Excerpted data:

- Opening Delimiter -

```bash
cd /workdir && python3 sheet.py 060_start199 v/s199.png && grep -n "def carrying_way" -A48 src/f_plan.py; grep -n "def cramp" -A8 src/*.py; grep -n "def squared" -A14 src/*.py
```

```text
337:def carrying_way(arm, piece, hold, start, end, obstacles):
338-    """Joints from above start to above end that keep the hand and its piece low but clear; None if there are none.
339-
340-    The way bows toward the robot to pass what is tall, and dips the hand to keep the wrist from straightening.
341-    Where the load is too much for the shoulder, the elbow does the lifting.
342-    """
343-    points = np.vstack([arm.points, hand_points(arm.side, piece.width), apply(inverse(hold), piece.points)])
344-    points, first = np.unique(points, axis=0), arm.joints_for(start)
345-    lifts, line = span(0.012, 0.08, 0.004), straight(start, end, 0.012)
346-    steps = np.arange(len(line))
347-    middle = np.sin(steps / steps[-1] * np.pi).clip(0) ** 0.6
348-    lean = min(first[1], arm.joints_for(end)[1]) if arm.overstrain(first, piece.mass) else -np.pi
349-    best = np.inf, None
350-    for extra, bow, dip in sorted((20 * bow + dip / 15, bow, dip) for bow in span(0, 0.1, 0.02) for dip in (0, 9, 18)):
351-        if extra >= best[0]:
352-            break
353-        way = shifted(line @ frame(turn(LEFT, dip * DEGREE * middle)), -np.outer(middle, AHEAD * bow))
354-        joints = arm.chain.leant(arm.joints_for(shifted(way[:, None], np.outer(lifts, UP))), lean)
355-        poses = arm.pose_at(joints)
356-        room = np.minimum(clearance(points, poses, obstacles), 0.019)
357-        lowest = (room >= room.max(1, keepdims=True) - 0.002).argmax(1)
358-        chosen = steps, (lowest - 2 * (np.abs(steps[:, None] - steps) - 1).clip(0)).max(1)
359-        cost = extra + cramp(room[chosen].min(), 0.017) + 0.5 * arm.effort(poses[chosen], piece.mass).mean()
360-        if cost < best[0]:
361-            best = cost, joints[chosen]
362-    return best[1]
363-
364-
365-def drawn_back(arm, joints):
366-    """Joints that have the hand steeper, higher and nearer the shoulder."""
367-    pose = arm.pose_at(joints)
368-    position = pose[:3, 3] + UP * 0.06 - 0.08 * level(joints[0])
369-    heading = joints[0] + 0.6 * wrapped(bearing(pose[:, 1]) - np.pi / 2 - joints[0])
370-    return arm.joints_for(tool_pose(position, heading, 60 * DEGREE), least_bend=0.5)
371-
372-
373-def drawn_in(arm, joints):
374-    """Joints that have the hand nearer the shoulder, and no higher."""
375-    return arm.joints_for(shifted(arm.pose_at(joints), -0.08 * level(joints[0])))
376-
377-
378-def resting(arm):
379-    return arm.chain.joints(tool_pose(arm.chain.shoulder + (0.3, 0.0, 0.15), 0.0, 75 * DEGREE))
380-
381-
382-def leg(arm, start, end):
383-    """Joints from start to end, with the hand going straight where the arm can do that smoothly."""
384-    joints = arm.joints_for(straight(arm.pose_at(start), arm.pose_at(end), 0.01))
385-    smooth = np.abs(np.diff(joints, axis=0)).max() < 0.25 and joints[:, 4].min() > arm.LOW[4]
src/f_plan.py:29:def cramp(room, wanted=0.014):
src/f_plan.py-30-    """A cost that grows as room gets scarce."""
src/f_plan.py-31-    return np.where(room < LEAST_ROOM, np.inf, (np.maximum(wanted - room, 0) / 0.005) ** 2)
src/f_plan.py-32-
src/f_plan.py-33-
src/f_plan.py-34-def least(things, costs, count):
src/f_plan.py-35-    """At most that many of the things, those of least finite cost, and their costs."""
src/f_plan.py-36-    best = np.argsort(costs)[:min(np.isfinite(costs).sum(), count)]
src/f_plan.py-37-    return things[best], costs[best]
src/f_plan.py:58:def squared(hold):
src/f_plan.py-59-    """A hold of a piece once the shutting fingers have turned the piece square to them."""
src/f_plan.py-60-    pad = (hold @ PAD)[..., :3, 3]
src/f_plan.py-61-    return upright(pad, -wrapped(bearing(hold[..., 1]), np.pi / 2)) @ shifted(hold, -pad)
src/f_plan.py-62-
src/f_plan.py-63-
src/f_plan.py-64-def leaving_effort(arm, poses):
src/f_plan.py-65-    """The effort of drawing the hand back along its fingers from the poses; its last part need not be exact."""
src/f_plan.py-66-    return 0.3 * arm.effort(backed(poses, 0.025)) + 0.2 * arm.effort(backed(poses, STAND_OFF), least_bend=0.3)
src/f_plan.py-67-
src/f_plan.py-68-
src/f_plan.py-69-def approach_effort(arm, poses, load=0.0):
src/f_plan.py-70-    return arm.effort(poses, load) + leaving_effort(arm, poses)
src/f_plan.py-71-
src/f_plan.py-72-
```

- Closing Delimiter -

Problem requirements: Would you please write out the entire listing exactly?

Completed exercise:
```bash
cd /workdir && python3 sheet.py 060_start199 v/s199.png && grep -n "def carrying_way" -A48 src/f_plan.py; grep -n "def cramp" -A8 src/*.py; grep -n "def squared" -A14 src/*.py
```

```text
337:def carrying_way(arm, piece, hold, start, end, obstacles):
338-    """Joints from above start to above end that keep the hand and its piece low but clear; None if there are none.
339-
340-    The way bows toward the robot to pass what is tall, and dips the hand to keep the wrist from straightening.
341-    Where the load is too much for the shoulder, the elbow does the lifting.
342-    """
343-    points = np.vstack([arm.points, hand_points(arm.side, piece.width), apply(inverse(hold), piece.points)])
344-    points, first = np.unique(points, axis=0), arm.joints_for(start)
345-    lifts, line = span(0.012, 0.08, 0.004), straight(start, end, 0.012)
346-    steps = np.arange(len(line))
347-    middle = np.sin(steps / steps[-1] * np.pi).clip(0) ** 0.6
348-    lean = min(first[1], arm.joints_for(end)[1]) if arm.overstrain(first, piece.mass) else -np.pi
349-    best = np.inf, None
350-    for extra, bow, dip in sorted((20 * bow + dip / 15, bow, dip) for bow in span(0, 0.1, 0.02) for dip in (0, 9, 18)):
351-        if extra >= best[0]:
352-            break
353-        way = shifted(line @ frame(turn(LEFT, dip * DEGREE * middle)), -np.outer(middle, AHEAD * bow))
354-        joints = arm.chain.leant(arm.joints_for(shifted(way[:, None], np.outer(lifts, UP))), lean)
355-        poses = arm.pose_at(joints)
356-        room = np.minimum(clearance(points, poses, obstacles), 0.019)
357-        lowest = (room >= room.max(1, keepdims=True) - 0.002).argmax(1)
358-        chosen = steps, (lowest - 2 * (np.abs(steps[:, None] - steps) - 1).clip(0)).max(1)
359-        cost = extra + cramp(room[chosen].min(), 0.017) + 0.5 * arm.effort(poses[chosen], piece.mass).mean()
360-        if cost < best[0]:
361-            best = cost, joints[chosen]
362-    return best[1]
363-
364-
365-def drawn_back(arm, joints):
366-    """Joints that have the hand steeper, higher and nearer the shoulder."""
367-    pose = arm.pose_at(joints)
368-    position = pose[:3, 3] + UP * 0.06 - 0.08 * level(joints[0])
369-    heading = joints[0] + 0.6 * wrapped(bearing(pose[:, 1]) - np.pi / 2 - joints[0])
370-    return arm.joints_for(tool_pose(position, heading, 60 * DEGREE), least_bend=0.5)
371-
372-
373-def drawn_in(arm, joints):
374-    """Joints that have the hand nearer the shoulder, and no higher."""
375-    return arm.joints_for(shifted(arm.pose_at(joints), -0.08 * level(joints[0])))
376-
377-
378-def resting(arm):
379-    return arm.chain.joints(tool_pose(arm.chain.shoulder + (0.3, 0.0, 0.15), 0.0, 75 * DEGREE))
380-
381-
382-def leg(arm, start, end):
383-    """Joints from start to end, with the hand going straight where the arm can do that smoothly."""
384-    joints = arm.joints_for(straight(arm.pose_at(start), arm.pose_at(end), 0.01))
385-    smooth = np.abs(np.diff(joints, axis=0)).max() < 0.25 and joints[:, 4].min() > arm.LOW[4]
src/f_plan.py:29:def cramp(room, wanted=0.014):
src/f_plan.py-30-    """A cost that grows as room gets scarce."""
src/f_plan.py-31-    return np.where(room < LEAST_ROOM, np.inf, (np.maximum(wanted - room, 0) / 0.005) ** 2)
src/f_plan.py-32-
src/f_plan.py-33-
src/f_plan.py-34-def least(things, costs, count):
src/f_plan.py-35-    """At most that many of the things, those of least finite cost, and their costs."""
src/f_plan.py-36-    best = np.argsort(costs)[:min(np.isfinite(costs).sum(), count)]
src/f_plan.py-37-    return things[best], costs[best]
src/f_plan.py:58:def squared(hold):
src/f_plan.py-59-    """A hold of a piece once the shutting fingers have turned the piece square to them."""
src/f_plan.py-60-    pad = (hold @ PAD)[..., :3, 3]
src/f_plan.py-61-    return upright(pad, -wrapped(bearing(hold[..., 1]), np.pi / 2)) @ shifted(hold, -pad)
src/f_plan.py-62-
src/f_plan.py-63-
src/f_plan.py-64-def leaving_effort(arm, poses):
src/f_plan.py-65-    """The effort of drawing the hand back along its fingers from the poses; its last part need not be exact."""
src/f_plan.py-66-    return 0.3 * arm.effort(backed(poses, 0.025)) + 0.2 * arm.effort(backed(poses, STAND_OFF), least_bend=0.3)
src/f_plan.py-67-
src/f_plan.py-68-
src/f_plan.py-69-def approach_effort(arm, poses, load=0.0):
src/f_plan.py-70-    return arm.effort(poses, load) + leaving_effort(arm, poses)
src/f_plan.py-71-
src/f_plan.py-72-
```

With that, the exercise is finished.